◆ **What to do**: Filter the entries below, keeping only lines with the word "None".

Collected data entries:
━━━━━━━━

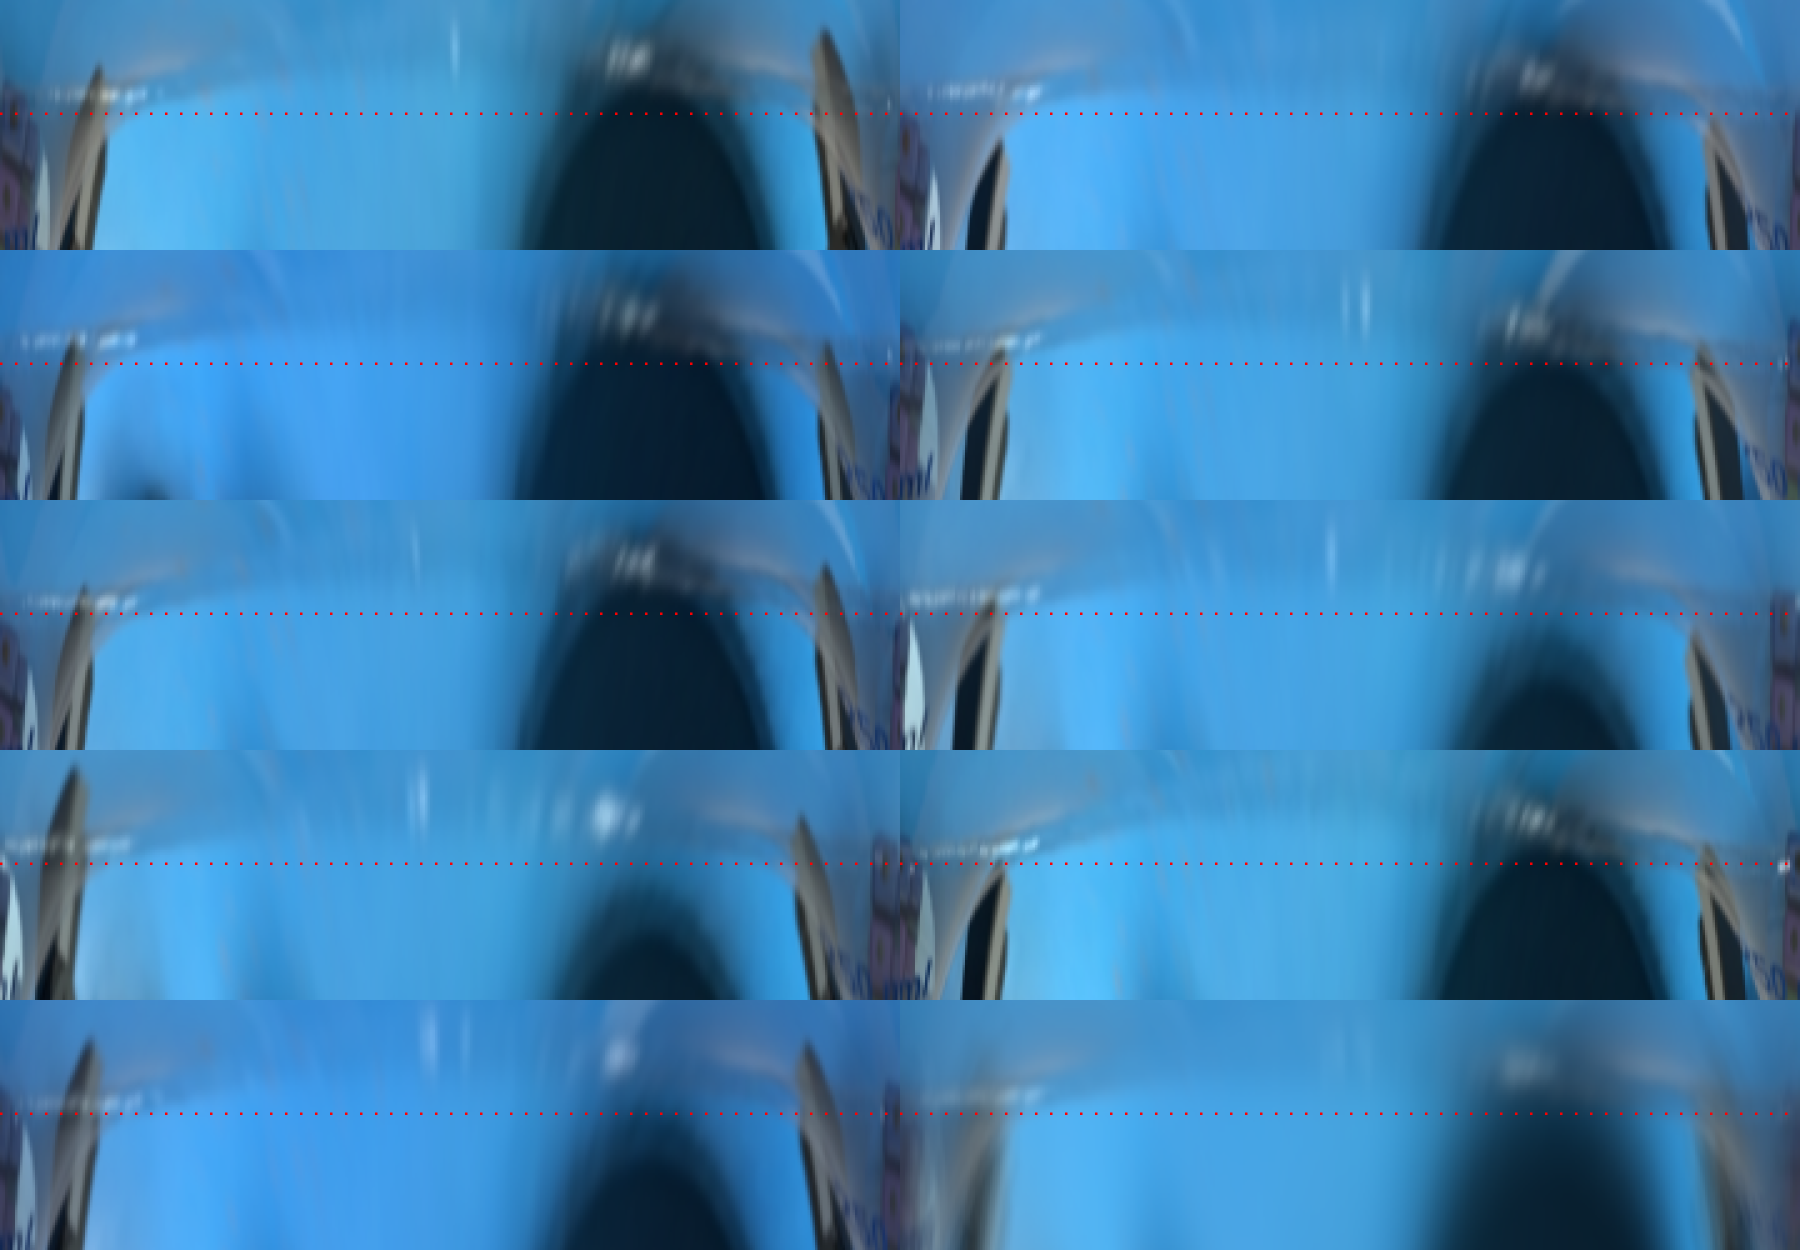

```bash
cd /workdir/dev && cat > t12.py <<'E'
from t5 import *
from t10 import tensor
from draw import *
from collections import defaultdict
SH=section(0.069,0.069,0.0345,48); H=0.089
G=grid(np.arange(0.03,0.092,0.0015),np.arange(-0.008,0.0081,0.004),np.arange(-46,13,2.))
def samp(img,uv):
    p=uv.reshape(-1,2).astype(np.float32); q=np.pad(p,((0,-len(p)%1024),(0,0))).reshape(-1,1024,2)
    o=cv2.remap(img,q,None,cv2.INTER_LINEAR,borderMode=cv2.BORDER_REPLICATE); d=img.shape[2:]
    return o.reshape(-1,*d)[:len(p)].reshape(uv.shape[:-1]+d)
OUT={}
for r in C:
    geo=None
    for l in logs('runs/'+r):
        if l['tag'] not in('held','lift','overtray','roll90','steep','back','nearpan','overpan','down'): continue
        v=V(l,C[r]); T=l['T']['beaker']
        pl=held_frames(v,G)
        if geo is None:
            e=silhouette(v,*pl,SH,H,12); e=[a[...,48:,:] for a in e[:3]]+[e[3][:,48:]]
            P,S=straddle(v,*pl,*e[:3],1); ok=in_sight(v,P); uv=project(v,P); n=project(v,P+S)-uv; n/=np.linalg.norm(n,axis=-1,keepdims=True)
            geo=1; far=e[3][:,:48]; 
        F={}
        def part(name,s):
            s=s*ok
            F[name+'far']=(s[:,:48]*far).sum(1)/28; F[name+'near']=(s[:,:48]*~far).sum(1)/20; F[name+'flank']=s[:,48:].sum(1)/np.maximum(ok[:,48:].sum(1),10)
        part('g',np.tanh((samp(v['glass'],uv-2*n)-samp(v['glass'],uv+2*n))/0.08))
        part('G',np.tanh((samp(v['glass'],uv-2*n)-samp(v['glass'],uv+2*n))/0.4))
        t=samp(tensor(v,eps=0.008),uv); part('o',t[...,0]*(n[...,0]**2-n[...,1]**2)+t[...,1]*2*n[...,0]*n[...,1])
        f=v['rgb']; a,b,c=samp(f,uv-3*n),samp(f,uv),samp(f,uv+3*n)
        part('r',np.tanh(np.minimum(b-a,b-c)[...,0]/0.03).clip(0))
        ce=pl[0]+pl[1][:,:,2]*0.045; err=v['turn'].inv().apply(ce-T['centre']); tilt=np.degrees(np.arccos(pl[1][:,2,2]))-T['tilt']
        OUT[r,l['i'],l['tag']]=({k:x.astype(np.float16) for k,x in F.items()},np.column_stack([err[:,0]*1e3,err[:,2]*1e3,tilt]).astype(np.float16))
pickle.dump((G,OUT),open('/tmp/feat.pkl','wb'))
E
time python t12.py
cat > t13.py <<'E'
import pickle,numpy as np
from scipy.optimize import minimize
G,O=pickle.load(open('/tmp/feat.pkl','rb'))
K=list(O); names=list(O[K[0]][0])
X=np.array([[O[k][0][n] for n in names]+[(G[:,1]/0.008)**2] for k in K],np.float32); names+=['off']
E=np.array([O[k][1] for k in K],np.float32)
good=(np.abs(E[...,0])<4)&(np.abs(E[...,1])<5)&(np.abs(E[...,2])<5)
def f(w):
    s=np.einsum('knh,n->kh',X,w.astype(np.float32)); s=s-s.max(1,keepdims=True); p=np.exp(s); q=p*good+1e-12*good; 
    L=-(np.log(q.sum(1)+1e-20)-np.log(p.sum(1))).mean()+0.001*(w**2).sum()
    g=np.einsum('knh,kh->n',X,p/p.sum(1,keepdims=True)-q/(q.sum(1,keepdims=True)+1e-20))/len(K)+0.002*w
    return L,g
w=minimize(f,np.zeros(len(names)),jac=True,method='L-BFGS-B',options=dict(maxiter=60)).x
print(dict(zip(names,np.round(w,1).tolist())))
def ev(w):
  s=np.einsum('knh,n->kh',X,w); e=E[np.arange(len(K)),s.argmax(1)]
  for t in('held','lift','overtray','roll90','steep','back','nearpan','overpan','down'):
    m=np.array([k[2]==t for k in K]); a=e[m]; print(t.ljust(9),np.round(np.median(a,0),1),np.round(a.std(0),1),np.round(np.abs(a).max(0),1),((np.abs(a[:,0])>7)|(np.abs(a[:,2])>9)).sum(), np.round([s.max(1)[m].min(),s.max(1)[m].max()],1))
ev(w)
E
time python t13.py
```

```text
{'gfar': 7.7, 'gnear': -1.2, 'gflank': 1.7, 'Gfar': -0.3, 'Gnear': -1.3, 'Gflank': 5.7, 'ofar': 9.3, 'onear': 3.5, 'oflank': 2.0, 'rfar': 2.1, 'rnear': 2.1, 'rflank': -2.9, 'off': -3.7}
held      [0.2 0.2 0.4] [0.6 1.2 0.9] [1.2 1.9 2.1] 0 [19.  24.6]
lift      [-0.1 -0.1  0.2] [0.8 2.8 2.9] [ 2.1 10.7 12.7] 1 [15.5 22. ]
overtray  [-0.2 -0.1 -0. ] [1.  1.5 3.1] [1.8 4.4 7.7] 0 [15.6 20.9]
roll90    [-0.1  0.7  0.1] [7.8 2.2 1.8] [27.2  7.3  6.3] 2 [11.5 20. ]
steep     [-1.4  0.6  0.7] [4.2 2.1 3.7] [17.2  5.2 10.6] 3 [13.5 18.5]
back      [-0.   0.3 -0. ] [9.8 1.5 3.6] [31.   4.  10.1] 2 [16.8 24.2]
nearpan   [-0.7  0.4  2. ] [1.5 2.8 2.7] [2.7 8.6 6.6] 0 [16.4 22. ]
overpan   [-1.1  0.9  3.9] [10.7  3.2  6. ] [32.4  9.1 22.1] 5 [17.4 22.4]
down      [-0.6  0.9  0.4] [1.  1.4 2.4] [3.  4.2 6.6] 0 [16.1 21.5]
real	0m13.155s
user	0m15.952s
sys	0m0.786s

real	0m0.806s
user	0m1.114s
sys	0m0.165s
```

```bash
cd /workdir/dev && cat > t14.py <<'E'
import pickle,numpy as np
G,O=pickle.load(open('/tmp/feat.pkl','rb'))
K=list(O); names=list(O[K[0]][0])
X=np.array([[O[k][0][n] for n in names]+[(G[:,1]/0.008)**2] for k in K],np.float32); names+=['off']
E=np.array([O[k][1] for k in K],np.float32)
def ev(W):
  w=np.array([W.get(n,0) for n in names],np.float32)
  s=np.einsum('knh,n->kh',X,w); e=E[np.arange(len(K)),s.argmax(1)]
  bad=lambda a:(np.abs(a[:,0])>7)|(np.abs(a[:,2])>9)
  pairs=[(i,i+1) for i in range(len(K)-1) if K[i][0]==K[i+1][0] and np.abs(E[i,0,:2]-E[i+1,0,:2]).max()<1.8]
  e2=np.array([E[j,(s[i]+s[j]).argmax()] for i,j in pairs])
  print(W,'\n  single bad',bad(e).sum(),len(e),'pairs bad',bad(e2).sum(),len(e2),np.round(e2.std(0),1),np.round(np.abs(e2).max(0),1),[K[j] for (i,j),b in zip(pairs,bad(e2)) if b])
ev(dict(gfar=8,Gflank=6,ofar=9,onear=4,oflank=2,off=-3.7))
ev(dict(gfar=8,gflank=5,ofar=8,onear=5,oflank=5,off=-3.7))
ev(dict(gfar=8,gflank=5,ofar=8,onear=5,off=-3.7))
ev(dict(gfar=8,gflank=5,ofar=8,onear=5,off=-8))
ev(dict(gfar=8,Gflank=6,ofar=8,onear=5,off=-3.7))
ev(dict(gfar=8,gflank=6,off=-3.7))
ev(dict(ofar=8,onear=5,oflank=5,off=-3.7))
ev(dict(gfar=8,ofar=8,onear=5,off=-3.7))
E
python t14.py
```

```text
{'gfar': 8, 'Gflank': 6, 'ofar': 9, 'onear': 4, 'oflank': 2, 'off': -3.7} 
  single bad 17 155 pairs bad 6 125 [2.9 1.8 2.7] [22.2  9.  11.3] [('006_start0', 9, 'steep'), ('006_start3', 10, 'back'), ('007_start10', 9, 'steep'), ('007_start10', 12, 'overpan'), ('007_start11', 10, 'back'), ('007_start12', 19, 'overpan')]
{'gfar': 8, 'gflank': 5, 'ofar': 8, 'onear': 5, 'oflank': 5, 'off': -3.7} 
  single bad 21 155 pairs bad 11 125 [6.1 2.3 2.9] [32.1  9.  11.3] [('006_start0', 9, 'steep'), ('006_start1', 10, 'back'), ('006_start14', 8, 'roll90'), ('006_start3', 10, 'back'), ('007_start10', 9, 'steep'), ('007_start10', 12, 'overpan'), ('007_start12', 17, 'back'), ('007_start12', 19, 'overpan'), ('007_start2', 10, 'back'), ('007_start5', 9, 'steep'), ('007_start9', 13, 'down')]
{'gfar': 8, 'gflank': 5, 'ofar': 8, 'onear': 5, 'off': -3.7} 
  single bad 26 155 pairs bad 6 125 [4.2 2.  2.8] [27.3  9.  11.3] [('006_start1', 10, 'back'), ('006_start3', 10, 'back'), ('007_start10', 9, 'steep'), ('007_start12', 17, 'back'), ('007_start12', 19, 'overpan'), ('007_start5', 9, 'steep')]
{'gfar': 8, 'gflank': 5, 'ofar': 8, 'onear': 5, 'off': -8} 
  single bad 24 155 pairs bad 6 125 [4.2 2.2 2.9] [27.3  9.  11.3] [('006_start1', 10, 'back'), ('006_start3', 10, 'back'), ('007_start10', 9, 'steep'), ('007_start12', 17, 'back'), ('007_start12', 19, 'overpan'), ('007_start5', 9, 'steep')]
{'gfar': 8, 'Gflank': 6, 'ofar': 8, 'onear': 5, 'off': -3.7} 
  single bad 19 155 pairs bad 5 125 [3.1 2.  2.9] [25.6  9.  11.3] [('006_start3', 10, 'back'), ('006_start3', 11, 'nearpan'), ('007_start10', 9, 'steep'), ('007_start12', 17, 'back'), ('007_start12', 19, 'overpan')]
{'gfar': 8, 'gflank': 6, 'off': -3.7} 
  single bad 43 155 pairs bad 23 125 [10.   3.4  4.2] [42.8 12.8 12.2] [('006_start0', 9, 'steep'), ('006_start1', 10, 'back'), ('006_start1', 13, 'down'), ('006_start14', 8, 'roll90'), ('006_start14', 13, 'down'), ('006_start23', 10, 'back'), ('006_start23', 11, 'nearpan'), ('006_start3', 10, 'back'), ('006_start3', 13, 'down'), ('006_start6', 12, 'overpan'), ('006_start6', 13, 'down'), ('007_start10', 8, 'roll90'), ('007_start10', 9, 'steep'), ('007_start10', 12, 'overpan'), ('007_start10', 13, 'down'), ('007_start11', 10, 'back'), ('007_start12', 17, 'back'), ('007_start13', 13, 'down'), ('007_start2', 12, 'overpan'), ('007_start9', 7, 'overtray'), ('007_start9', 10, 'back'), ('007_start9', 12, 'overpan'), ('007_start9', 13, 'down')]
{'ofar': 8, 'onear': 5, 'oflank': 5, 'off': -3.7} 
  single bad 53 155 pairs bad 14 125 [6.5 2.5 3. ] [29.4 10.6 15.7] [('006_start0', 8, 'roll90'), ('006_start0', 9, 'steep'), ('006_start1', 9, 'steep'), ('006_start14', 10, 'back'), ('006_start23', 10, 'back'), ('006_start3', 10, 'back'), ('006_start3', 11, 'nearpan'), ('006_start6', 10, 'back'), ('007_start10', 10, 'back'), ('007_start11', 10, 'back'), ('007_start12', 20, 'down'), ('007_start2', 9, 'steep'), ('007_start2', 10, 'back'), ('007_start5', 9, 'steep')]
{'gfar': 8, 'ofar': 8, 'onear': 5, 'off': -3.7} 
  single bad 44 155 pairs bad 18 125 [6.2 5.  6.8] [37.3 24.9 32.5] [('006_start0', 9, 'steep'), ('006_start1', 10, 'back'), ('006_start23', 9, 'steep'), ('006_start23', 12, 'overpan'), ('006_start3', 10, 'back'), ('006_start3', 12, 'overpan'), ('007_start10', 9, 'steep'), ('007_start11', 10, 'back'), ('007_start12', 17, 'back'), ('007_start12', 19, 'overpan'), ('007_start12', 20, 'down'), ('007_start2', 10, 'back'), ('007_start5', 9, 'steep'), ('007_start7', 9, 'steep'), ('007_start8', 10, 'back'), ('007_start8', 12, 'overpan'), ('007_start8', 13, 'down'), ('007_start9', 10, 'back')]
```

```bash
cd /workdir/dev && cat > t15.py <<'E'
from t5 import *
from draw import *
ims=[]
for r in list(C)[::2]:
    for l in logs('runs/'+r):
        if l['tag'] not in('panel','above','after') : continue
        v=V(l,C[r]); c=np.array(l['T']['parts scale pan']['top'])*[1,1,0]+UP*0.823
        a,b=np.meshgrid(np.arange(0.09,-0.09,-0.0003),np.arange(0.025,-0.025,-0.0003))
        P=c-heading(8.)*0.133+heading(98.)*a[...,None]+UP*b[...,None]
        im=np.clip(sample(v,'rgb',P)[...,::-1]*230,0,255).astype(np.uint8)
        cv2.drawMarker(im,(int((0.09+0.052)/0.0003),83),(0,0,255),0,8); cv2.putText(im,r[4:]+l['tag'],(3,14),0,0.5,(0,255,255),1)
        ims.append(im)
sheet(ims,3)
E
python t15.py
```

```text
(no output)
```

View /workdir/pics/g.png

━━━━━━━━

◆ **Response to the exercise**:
    o=cv2.remap(img,q,None,cv2.INTER_LINEAR,borderMode=cv2.BORDER_REPLICATE); d=img.shape[2:]
    geo=None
        if geo is None:
        P=c-heading(8.)*0.133+heading(98.)*a[...,None]+UP*b[...,None]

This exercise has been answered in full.